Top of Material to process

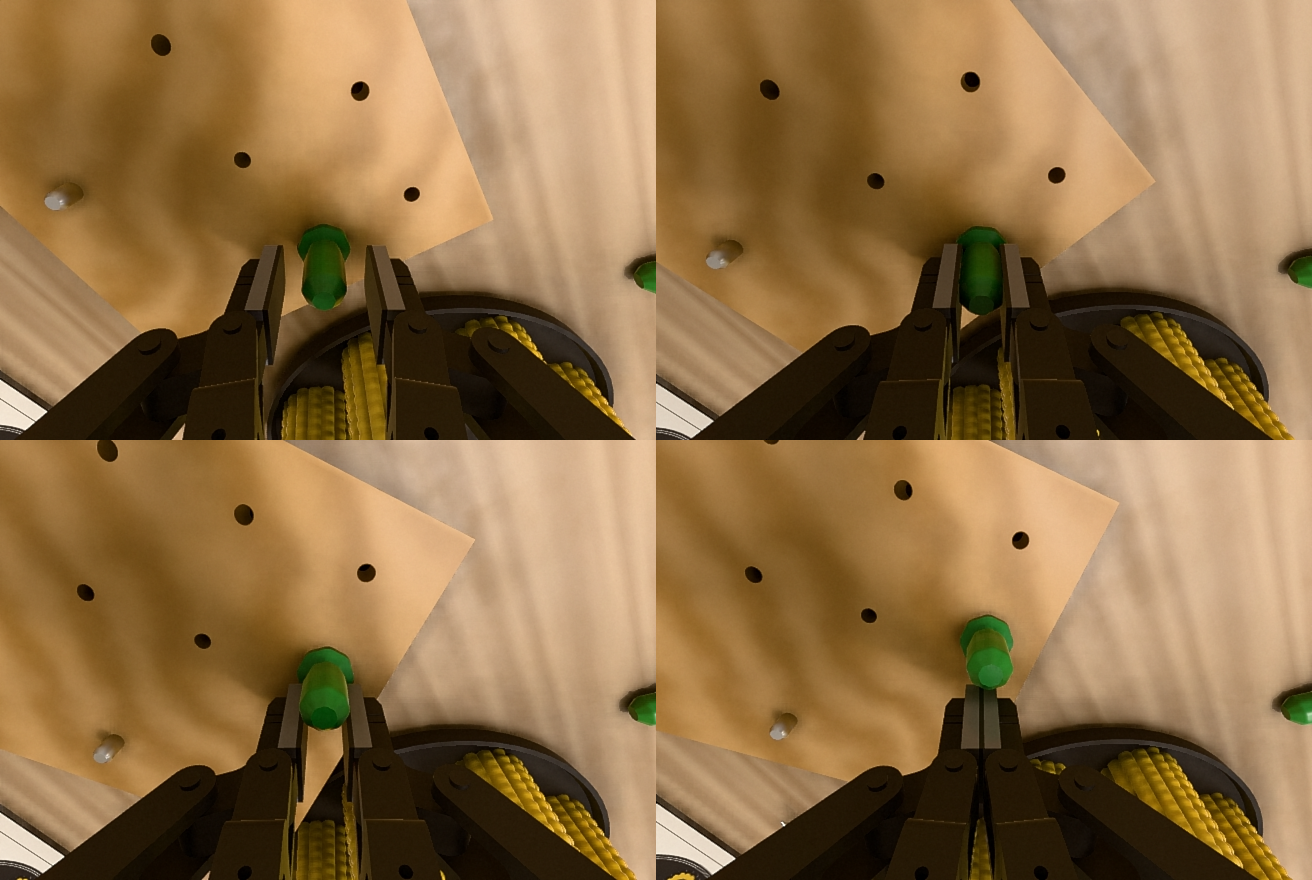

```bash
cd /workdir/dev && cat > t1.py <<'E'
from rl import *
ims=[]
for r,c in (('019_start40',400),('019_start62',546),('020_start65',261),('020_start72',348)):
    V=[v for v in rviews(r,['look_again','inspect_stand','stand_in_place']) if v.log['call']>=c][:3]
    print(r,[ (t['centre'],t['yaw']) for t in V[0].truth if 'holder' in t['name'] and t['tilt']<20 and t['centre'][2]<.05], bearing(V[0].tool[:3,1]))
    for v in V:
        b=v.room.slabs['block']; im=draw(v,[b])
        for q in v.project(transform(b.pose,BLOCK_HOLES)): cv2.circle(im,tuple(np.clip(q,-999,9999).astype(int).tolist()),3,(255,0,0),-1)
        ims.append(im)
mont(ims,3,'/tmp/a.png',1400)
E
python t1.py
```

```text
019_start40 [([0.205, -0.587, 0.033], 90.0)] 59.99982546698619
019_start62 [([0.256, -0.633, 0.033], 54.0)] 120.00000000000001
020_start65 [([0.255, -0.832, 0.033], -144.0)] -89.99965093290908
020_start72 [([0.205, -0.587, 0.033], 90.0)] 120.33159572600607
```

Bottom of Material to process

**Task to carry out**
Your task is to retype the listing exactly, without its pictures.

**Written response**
```bash
cd /workdir/dev && cat > t1.py <<'E'
from rl import *
ims=[]
for r,c in (('019_start40',400),('019_start62',546),('020_start65',261),('020_start72',348)):
    V=[v for v in rviews(r,['look_again','inspect_stand','stand_in_place']) if v.log['call']>=c][:3]
    print(r,[ (t['centre'],t['yaw']) for t in V[0].truth if 'holder' in t['name'] and t['tilt']<20 and t['centre'][2]<.05], bearing(V[0].tool[:3,1]))
    for v in V:
        b=v.room.slabs['block']; im=draw(v,[b])
        for q in v.project(transform(b.pose,BLOCK_HOLES)): cv2.circle(im,tuple(np.clip(q,-999,9999).astype(int).tolist()),3,(255,0,0),-1)
        ims.append(im)
mont(ims,3,'/tmp/a.png',1400)
E
python t1.py
```

```text
019_start40 [([0.205, -0.587, 0.033], 90.0)] 59.99982546698619
019_start62 [([0.256, -0.633, 0.033], 54.0)] 120.00000000000001
020_start65 [([0.255, -0.832, 0.033], -144.0)] -89.99965093290908
020_start72 [([0.205, -0.587, 0.033], 90.0)] 120.33159572600607
```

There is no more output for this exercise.